母へのあまりな態度が我慢ならず、生理的に耐えられない。

けれど姉の行動が、余計な情報を入れなければ単に「家に自分の客を呼ぶ」というだけの、一概に非難できる行動じゃないこともわかっている。

だから私の方が家を出て行くべきだと結論づけたのだ。

夜勤の姉とは生活時間が合わないし、そもそも家を出るのに姉の承諾など必要ないため、母にだけそれを相談した。

ホルモンバランスが崩れているのもあり情けなくも大号泣で「耐えられない、家を出させてくれ」だ。

母は私の話に大いに理解を示してくれたけれど、「こんな下らないことであなたが家を離れるのは許さない」というのが最終的な答えだった。

しかもよほど私が家を飛び出しそうに見えたのか「次に姉がその人を家に上げようとしたら、姉にいい加減にしろと怒るから、家を出ないと約束しなさい」と珍しく強い口調で言うので、結局は私の方が折れてしまった。

(私たちが大人になってからの母との関係は友達に近いそれなので、この親らしい強さは本当に稀だ)

 

親なら普段から姉に厳しく注意すべきと思われるかもしれないが、過去いろいろとあったことで母は姉に甘くならざるを得ない。だから今の姉が出来上がっているのだが、その母がそこまで言うのだから、母も思うところがあるのだろう。

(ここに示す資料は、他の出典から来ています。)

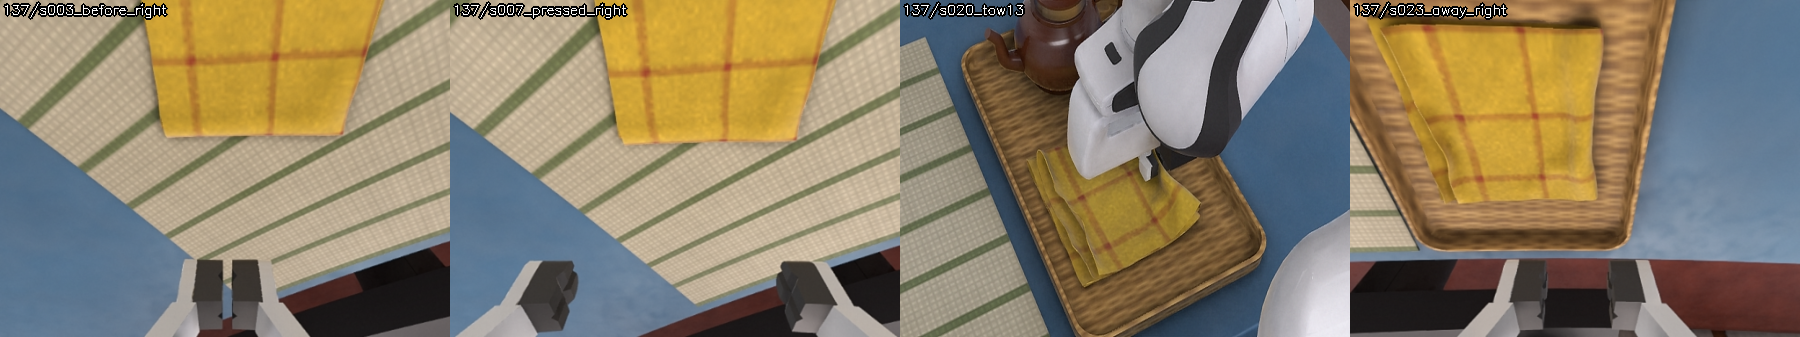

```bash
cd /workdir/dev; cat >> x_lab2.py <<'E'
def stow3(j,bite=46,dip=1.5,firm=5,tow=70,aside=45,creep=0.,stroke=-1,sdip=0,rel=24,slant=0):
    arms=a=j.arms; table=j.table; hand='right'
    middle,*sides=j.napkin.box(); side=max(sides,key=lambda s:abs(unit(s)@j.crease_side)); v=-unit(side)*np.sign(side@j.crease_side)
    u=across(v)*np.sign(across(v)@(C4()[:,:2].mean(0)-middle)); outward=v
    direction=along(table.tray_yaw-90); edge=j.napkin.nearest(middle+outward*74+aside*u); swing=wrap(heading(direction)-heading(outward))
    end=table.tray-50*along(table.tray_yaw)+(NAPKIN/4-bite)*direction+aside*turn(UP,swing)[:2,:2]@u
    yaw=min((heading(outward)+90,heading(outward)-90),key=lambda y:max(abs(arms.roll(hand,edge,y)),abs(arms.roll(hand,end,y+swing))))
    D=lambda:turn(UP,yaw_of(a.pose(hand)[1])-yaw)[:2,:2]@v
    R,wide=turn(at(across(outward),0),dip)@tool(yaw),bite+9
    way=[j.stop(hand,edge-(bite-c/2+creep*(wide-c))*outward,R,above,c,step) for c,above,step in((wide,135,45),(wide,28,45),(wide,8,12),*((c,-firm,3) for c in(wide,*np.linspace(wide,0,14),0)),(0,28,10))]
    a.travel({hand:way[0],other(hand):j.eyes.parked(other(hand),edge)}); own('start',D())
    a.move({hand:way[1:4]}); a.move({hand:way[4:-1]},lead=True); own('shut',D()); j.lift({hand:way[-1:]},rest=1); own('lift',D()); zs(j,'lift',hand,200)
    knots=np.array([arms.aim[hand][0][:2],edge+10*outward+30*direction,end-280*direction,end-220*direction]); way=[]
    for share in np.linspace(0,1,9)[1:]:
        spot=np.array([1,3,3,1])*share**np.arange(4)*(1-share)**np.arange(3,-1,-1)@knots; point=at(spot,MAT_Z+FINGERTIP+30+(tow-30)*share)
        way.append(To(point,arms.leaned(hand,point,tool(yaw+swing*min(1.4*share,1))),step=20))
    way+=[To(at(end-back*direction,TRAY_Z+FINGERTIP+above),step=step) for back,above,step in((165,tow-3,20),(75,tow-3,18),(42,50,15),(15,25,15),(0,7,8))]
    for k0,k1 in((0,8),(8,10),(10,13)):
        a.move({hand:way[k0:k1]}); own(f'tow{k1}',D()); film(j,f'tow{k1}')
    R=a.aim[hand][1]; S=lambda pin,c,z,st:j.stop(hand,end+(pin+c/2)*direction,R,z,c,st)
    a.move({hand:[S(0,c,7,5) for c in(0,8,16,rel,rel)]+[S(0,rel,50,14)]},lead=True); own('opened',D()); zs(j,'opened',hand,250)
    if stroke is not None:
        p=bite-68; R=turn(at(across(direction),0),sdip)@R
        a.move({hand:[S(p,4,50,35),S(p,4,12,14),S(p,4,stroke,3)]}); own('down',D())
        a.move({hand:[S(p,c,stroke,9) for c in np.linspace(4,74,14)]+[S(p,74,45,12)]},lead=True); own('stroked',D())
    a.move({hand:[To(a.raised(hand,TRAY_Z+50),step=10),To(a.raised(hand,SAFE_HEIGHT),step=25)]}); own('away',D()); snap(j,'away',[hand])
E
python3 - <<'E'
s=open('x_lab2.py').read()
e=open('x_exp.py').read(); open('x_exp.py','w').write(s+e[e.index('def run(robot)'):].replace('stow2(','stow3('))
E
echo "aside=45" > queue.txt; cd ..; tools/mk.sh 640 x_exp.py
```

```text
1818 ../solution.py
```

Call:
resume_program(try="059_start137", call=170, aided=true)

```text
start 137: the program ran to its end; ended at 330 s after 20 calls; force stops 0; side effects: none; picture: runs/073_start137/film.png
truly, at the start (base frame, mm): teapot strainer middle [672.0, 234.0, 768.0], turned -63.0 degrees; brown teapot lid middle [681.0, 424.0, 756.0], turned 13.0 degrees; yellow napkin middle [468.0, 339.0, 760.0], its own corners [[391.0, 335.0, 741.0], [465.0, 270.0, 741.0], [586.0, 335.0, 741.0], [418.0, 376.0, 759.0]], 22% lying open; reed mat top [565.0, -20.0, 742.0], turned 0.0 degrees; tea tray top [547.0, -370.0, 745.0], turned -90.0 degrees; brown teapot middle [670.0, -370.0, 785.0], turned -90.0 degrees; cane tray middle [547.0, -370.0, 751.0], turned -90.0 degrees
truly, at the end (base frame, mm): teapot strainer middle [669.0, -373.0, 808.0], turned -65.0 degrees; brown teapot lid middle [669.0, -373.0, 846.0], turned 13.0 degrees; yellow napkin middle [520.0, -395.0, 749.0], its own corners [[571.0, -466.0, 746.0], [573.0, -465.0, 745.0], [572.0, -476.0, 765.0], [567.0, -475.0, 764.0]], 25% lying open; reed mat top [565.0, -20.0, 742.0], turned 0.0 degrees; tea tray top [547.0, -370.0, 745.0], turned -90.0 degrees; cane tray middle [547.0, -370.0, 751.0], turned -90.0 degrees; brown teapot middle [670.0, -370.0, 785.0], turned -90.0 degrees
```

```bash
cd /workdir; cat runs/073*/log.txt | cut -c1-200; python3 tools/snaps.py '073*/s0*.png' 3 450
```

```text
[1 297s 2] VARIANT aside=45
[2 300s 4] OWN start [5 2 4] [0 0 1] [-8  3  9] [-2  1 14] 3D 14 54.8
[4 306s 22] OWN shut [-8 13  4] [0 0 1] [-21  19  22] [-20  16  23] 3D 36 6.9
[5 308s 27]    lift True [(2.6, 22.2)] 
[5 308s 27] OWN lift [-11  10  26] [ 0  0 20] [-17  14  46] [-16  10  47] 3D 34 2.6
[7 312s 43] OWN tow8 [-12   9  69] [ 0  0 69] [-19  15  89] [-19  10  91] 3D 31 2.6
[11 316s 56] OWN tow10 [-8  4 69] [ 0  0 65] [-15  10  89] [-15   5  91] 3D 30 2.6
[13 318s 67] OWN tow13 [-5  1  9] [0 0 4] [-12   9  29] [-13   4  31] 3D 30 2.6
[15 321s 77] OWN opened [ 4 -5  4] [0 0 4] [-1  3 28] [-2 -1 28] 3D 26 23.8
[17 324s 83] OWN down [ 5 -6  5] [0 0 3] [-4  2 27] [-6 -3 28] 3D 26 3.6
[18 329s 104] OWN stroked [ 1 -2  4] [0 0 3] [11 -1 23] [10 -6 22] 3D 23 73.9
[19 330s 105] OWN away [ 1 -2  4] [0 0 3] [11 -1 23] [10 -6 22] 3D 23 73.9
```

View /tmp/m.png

母は私たち姉妹を平等に愛してくれているので、どちらかを優先するということはない。私の可愛さ故に姉を軽んじる、ということはせず、叱るときは母が必要だと感じた時だけだ。

私が直接言えればいいのだが、姉が反発するのが目に見ているのでやるとしても最後の手段にしようというのが私と母の共通意識だ。

自分よりも立場が弱い「妹」から、自覚している己の否を指摘されて素直に改められる人であれば、そもそもこんなことはしていない。

 

母に窘められても(母は叱るときは雷親父なのでそんな静かなものではないが)姉の行動が変わらない時にはやはり私が家を出て行くしかないので、今から少しずつ荷物の整理をしておこうと思っている。

望むのなら母も連れて行く。愛猫を抱えて二人と一匹で楽しく暮らせばいいし、姉は一人暮らしをした部屋にクズ男を存分に呼ぶなり住まわせるなりしてほしい。

 

それでも。

それでも、私はやはり姉のことを家族として愛している。

どうしても許せないことや、理解できないことがあっても。

 

姉のユーモアのある人柄を好ましく思う。大切な家族だと思っている。

出来るなら、このまま三人と一匹で一緒に暮らしていきたい。母と私だけのほうがいくら全て上手くいくとしても、私の感じるストレスがどれだけ減るとしても、やはり邪魔だとは思えない。悲しいことに。

 

姉にとっての母は、そして私は、どうなのだろう。

本心だとしても、大切だなんて言わないでほしいと願う。

だって姉の行動は、その言葉を信じさせてくれないから。